In the PRISM-PLUS study, patients with unstable angina and non-Q wave myocardial infarction were randomized into one of three arms: tirofiban plus heparin and aspirin, tirofiban plus aspirin or aspirin plus heparin. The primary endpoint of the study (a composite of death, myocardial infarction and refractory ischemia) was reduced by 32% at 7 days. This efficacy was carried along to 30 and 180 days respectively. Adding tirofiban to heparin and aspirin reduced the secondary endpoint of death and myocardial infarction in all studied patients, those who were treated medically, with coronary angioplasty or coronary bypass surgery. In addition , the combination treatment arm has a higher incidence of TIMI-3 flow and a lower thrombus load compared to aspirin and heparin alone.

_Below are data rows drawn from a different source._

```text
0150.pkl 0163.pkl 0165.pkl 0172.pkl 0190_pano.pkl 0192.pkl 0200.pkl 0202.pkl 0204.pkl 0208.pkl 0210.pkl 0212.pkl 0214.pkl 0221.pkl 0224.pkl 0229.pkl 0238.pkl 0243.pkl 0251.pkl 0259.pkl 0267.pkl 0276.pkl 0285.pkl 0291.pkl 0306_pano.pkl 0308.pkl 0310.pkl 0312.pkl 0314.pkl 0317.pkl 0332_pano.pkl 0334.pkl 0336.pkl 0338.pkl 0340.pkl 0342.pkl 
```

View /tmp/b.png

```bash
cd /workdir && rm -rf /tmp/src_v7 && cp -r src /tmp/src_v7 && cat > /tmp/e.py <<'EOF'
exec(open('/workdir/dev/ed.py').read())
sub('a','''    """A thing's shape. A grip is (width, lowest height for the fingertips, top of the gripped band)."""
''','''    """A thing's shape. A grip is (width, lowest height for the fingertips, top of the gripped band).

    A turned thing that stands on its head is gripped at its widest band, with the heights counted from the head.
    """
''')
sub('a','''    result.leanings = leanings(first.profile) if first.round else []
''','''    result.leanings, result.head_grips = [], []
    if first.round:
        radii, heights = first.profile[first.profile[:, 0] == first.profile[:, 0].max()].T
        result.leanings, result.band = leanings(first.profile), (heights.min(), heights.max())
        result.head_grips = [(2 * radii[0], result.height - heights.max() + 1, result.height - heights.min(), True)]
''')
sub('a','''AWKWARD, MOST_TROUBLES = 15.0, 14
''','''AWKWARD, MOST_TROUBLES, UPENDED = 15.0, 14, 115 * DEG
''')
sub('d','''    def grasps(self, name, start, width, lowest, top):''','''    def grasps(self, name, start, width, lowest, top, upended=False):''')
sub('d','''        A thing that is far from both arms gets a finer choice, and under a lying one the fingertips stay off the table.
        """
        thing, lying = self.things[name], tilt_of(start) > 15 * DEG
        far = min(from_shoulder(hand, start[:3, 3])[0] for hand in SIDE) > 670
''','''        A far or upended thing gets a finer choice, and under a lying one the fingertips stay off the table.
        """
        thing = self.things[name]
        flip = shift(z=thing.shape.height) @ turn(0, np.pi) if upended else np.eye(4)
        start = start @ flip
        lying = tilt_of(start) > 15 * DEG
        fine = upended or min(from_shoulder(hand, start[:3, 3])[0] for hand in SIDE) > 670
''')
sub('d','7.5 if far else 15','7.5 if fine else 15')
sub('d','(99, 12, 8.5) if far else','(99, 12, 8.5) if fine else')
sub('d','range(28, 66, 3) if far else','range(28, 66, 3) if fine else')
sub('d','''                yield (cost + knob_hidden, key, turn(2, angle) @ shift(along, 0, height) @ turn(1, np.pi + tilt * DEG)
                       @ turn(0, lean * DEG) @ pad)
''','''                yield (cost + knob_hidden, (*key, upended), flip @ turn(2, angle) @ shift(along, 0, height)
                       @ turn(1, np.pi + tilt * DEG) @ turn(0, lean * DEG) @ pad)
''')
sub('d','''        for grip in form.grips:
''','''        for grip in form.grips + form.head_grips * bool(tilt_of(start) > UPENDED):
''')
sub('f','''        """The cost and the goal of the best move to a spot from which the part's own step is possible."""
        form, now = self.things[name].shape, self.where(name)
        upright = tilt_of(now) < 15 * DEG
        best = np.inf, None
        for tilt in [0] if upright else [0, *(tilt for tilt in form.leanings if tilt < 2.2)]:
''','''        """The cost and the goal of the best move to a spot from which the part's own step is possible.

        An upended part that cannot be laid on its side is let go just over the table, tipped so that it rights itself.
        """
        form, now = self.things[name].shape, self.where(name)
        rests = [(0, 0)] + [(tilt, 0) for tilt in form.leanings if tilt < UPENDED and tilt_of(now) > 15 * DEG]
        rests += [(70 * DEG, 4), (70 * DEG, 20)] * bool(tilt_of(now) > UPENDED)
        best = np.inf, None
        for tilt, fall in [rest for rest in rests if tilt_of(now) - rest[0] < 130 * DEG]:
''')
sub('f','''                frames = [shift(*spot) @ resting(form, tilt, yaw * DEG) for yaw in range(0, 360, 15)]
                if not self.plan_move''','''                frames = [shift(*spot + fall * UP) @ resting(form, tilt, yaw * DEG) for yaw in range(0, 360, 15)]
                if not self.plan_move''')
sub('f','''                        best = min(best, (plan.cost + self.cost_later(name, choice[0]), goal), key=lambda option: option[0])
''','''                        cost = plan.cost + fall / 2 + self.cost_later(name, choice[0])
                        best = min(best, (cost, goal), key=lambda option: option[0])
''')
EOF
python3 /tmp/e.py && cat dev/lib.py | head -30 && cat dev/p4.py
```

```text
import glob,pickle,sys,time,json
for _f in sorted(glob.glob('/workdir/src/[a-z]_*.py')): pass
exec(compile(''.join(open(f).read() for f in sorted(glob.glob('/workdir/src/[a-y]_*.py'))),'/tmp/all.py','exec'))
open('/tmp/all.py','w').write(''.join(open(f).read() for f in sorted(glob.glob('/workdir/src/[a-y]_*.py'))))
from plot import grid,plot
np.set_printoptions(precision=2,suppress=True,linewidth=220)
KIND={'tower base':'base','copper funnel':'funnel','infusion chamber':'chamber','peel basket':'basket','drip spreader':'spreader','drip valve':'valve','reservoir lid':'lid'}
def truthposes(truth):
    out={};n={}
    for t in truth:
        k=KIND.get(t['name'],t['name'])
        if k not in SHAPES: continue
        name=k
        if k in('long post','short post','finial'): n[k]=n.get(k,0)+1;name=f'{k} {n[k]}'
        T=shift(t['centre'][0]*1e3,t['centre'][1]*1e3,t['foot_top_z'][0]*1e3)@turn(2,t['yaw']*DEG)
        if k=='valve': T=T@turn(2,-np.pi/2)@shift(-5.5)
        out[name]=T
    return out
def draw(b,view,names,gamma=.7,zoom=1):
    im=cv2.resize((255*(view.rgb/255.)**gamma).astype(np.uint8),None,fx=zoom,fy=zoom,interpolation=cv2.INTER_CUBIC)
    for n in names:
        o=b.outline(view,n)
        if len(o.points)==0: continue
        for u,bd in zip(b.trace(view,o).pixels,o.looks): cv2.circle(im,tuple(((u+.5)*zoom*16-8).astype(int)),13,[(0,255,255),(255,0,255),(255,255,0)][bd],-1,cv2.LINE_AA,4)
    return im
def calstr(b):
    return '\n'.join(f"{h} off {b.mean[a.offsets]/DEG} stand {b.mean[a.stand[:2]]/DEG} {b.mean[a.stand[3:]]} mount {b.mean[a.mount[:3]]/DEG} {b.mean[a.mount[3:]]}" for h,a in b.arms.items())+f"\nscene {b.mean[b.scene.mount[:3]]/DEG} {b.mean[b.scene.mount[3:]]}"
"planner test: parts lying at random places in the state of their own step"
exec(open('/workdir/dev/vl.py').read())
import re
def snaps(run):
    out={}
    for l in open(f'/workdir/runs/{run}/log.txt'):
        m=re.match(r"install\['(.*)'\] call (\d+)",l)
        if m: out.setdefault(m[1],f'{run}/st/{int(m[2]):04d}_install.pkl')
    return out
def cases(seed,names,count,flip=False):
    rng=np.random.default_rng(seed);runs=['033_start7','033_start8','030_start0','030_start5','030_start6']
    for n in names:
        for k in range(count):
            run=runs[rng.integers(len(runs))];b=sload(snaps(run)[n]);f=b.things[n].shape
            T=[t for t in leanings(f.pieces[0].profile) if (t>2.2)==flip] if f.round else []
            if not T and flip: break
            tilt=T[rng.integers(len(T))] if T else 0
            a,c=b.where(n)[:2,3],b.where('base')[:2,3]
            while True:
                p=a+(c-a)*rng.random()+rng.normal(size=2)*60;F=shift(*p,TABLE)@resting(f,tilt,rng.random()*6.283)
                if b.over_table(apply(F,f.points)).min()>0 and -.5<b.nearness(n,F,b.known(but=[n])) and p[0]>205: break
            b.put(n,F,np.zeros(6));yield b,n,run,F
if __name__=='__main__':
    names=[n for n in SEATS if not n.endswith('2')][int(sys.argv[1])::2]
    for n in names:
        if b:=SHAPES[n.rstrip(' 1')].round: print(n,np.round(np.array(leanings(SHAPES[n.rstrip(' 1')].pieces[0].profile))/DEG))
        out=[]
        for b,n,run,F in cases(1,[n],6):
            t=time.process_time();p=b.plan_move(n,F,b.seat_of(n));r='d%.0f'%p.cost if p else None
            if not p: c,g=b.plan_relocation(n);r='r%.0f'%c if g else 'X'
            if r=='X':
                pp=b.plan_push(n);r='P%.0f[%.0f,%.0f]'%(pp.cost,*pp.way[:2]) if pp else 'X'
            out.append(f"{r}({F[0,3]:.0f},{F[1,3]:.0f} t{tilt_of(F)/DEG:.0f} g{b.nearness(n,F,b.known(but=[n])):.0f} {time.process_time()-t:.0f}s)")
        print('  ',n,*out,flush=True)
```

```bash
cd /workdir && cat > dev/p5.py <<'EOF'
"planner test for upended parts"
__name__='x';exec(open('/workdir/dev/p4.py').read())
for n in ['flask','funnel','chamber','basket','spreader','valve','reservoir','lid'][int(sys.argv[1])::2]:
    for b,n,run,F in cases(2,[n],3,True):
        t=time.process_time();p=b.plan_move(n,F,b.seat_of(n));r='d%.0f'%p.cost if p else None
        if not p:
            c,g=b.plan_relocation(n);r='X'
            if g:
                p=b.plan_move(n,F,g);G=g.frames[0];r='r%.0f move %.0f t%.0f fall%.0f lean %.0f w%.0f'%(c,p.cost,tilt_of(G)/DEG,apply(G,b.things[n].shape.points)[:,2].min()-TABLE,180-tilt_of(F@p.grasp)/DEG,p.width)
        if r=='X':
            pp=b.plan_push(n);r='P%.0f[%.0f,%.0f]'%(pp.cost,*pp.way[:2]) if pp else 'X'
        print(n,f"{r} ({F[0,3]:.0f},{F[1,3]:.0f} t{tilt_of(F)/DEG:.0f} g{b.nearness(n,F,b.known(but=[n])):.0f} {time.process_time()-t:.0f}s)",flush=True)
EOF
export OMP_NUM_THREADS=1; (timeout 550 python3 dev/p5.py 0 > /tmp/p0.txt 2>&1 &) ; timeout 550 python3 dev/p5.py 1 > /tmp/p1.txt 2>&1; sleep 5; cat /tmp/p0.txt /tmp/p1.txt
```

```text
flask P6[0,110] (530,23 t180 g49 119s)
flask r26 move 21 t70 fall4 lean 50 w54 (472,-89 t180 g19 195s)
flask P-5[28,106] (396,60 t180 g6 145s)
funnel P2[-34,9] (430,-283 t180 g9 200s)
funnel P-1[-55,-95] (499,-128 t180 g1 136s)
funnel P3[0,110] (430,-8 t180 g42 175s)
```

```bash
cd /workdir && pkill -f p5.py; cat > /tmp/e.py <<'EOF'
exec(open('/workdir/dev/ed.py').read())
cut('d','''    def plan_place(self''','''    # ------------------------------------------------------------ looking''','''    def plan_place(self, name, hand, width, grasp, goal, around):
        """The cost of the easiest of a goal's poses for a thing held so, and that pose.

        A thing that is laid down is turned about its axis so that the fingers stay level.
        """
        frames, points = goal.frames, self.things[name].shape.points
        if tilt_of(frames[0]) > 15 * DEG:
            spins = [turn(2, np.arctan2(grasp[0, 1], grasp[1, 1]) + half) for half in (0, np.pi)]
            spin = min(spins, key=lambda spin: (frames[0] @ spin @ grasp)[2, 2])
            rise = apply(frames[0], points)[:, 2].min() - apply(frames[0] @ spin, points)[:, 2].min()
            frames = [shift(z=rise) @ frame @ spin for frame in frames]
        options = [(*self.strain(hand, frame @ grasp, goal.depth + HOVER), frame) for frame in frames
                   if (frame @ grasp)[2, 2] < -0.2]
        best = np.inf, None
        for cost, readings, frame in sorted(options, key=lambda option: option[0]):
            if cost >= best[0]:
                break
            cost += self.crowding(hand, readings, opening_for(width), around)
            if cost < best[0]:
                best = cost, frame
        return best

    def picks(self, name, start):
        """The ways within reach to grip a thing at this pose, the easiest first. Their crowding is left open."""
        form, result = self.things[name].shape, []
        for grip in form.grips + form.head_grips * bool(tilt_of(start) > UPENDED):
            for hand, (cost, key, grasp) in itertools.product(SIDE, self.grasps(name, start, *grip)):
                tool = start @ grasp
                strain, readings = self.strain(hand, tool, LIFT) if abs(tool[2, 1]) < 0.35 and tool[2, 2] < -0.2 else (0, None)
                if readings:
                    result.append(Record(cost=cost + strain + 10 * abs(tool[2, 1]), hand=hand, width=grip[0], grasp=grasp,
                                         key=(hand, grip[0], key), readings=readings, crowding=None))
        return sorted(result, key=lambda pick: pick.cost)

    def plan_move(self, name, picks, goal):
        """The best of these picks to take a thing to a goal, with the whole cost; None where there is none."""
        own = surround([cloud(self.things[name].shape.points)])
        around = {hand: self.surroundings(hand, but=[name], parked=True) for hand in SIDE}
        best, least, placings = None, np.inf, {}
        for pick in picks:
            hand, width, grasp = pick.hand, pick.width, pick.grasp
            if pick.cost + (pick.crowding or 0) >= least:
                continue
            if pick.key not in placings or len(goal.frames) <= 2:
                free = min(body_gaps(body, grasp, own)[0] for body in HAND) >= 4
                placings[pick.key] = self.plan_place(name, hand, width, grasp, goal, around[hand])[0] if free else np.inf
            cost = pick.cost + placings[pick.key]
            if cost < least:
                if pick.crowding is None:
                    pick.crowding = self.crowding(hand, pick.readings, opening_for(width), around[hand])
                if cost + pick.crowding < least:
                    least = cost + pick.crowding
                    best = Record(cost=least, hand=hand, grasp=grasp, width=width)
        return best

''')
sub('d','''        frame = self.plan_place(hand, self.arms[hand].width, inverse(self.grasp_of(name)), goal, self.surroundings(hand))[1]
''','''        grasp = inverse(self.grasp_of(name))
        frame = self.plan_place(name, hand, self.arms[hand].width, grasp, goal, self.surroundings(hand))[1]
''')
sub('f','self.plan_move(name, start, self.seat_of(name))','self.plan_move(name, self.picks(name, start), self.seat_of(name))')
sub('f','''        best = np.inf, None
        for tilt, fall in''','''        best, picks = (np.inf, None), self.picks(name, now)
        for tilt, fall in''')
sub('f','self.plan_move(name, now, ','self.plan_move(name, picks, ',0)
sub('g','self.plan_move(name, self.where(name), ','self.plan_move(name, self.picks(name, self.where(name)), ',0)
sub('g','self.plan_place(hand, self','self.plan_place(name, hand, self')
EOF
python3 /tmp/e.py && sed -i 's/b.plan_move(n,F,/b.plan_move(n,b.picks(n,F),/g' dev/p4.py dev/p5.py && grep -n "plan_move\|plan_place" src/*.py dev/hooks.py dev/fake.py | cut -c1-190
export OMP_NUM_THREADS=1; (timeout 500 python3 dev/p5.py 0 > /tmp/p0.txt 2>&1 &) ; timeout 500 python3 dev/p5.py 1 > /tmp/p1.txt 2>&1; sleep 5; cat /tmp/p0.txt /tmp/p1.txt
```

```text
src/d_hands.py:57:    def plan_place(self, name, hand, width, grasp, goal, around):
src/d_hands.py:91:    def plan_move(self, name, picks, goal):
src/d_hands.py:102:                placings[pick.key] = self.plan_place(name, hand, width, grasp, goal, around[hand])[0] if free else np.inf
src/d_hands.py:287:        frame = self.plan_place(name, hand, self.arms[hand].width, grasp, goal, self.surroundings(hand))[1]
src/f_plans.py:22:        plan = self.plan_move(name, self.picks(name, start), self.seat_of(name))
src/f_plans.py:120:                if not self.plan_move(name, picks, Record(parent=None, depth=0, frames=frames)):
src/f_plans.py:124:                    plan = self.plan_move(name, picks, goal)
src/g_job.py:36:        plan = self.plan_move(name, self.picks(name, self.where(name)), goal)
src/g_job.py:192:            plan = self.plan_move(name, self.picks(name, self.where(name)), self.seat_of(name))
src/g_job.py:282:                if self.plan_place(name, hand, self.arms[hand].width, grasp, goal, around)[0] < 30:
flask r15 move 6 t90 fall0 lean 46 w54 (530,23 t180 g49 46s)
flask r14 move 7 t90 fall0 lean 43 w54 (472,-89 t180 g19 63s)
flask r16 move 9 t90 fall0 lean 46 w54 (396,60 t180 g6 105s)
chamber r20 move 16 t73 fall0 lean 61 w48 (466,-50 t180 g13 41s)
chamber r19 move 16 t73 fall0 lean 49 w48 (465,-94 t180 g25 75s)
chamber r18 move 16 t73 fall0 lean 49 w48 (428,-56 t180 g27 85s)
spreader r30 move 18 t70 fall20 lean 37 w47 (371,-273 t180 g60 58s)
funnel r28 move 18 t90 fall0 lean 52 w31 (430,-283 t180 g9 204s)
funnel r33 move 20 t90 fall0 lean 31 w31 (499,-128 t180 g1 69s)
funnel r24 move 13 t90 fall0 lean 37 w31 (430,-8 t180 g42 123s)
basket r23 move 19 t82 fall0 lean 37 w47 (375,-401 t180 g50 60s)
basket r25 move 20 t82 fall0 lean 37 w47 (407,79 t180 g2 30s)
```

PURSUIT compared the effects of eptifibatide (integrilin) bolus and infusion versus placebo in around 11000 patients admitted with unstable angina or non-Q wave myocardial infarction. Eptifibatide reduced the incidence of death and myocardial infarction by 9.5% at 30 days (p=0.04). Eptifibatide efficacy was not consistent among all the studied patient groups. In a subgroup analysis, this drug was not superior to placebo in women and in patients enrolled outside the US.
In PARAGON, patients admitted with unstable angina were randomized into one of five treatment arms: placebo, lamifiban(1ug/kg/min) with or without heparin and lamifiban (5ug/kg/min) with or without heparin. No clear benefit could be demonstrated for lamifiban over placebo at 30 days. However, the 6 months results showed that low dose lamifiban with heparin was superior to placebo suggesting a possible coronary passivation effect.
In conclusion, although the findings of the clinical trials suggest a beneficial effect of GPIIb/IIIa receptor inhibitors for the treatment of ACS, the studies indicate that these drugs do not have the same therapeutic potency and comparative studies are probably needed. In addition, it seems that these drugs should be reserved for patients manifesting certain clinical, electrocardiographic or biochemical markers that would identify patients who are most likely to respond to GpIIb/IIIa receptor inhibition.